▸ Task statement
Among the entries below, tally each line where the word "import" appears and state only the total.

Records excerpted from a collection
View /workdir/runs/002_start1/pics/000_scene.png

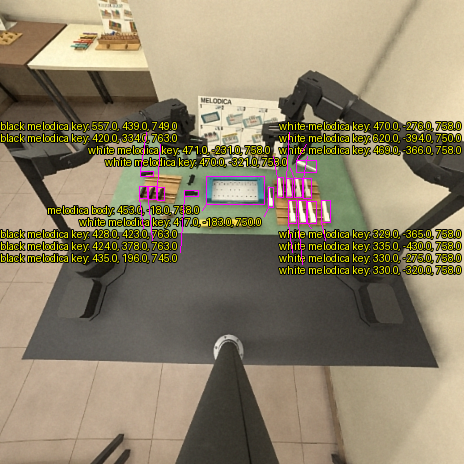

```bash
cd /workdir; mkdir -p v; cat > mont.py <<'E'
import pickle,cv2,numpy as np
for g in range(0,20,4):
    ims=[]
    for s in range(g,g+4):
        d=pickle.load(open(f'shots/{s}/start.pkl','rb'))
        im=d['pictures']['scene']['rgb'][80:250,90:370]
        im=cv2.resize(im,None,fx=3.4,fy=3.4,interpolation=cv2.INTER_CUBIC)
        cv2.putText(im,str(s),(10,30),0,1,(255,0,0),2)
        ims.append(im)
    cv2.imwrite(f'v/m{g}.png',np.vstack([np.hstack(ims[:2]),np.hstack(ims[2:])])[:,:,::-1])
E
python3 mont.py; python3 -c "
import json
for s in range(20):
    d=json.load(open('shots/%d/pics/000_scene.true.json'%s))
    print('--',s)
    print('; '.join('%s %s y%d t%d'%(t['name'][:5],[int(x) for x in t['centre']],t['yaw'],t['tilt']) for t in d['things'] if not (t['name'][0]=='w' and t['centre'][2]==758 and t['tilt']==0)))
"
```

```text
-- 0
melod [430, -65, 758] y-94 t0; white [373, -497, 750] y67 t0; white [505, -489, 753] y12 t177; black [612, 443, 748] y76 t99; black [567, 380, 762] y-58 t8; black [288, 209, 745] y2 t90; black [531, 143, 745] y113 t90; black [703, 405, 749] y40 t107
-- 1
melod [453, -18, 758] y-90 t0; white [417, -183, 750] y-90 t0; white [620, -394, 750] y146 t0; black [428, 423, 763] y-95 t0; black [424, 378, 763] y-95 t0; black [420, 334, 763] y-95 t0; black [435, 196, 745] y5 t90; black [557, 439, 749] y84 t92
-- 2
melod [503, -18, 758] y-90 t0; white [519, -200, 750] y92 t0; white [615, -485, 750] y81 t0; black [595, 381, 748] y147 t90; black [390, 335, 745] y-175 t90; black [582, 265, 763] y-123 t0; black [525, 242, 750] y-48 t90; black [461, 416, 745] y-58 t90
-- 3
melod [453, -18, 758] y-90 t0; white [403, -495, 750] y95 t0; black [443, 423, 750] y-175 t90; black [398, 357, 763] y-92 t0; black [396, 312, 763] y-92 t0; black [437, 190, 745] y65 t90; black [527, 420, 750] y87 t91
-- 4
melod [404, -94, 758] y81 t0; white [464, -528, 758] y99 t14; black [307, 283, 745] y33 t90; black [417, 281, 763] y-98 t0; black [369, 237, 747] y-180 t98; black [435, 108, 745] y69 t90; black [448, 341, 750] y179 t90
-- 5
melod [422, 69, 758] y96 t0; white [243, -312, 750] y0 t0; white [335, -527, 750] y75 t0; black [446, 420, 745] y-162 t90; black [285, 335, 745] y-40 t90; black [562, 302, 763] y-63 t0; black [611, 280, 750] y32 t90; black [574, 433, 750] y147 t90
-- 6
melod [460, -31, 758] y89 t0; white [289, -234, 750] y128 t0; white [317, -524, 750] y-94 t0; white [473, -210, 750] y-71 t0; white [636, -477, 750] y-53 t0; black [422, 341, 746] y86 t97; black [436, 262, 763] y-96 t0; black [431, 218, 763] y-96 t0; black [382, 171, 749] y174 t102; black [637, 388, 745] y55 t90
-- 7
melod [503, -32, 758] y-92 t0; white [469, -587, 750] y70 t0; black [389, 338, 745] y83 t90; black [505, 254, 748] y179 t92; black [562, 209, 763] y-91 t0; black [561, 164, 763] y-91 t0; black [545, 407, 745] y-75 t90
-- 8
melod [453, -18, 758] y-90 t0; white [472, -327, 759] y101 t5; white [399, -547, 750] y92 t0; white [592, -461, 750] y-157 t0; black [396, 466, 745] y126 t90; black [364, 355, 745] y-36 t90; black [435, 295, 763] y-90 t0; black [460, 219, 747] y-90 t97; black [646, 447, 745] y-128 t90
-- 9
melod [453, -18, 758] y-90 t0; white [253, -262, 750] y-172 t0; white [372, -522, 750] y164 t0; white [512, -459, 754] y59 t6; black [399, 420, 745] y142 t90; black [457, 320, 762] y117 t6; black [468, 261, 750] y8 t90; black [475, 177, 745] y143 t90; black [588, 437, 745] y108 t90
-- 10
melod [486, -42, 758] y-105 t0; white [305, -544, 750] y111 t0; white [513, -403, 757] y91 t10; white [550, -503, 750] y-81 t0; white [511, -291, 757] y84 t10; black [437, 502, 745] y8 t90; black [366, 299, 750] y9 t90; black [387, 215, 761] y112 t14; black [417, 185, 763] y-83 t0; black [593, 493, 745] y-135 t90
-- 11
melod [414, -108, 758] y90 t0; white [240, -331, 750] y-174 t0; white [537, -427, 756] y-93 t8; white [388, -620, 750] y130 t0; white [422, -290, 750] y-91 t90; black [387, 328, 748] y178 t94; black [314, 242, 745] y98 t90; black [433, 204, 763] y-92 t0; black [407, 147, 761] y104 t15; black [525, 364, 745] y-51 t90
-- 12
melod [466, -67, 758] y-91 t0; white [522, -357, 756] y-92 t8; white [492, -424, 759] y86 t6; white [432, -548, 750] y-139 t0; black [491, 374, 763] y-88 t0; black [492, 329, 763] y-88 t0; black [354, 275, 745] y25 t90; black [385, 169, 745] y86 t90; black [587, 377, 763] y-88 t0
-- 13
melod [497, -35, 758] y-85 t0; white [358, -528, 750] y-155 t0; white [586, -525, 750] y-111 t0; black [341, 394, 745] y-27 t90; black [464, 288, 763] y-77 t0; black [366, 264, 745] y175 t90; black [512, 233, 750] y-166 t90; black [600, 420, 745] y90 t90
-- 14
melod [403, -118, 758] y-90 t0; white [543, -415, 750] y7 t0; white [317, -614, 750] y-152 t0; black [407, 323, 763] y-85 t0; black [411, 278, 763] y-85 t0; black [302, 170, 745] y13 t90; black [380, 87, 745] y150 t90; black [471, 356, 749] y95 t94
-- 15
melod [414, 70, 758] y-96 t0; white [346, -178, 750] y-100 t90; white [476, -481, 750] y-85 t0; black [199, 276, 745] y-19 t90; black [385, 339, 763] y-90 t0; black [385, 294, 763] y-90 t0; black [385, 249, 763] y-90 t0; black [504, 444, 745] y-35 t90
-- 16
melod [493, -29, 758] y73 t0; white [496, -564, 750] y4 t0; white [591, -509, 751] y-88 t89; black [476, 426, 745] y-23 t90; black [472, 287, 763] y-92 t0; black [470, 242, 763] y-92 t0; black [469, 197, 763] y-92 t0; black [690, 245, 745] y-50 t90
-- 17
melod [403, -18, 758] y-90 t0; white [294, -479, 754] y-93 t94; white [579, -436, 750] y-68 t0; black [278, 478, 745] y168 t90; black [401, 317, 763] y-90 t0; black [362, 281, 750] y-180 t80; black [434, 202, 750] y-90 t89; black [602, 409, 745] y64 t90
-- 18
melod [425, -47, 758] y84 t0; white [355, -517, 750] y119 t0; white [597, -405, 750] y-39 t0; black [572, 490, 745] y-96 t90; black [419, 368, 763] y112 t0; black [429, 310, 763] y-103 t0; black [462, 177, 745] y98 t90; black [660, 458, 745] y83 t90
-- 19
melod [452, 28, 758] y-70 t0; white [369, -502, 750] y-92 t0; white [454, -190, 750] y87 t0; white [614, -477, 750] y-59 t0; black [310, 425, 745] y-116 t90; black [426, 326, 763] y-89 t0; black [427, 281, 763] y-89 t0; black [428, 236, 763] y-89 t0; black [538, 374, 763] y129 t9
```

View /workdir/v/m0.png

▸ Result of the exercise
2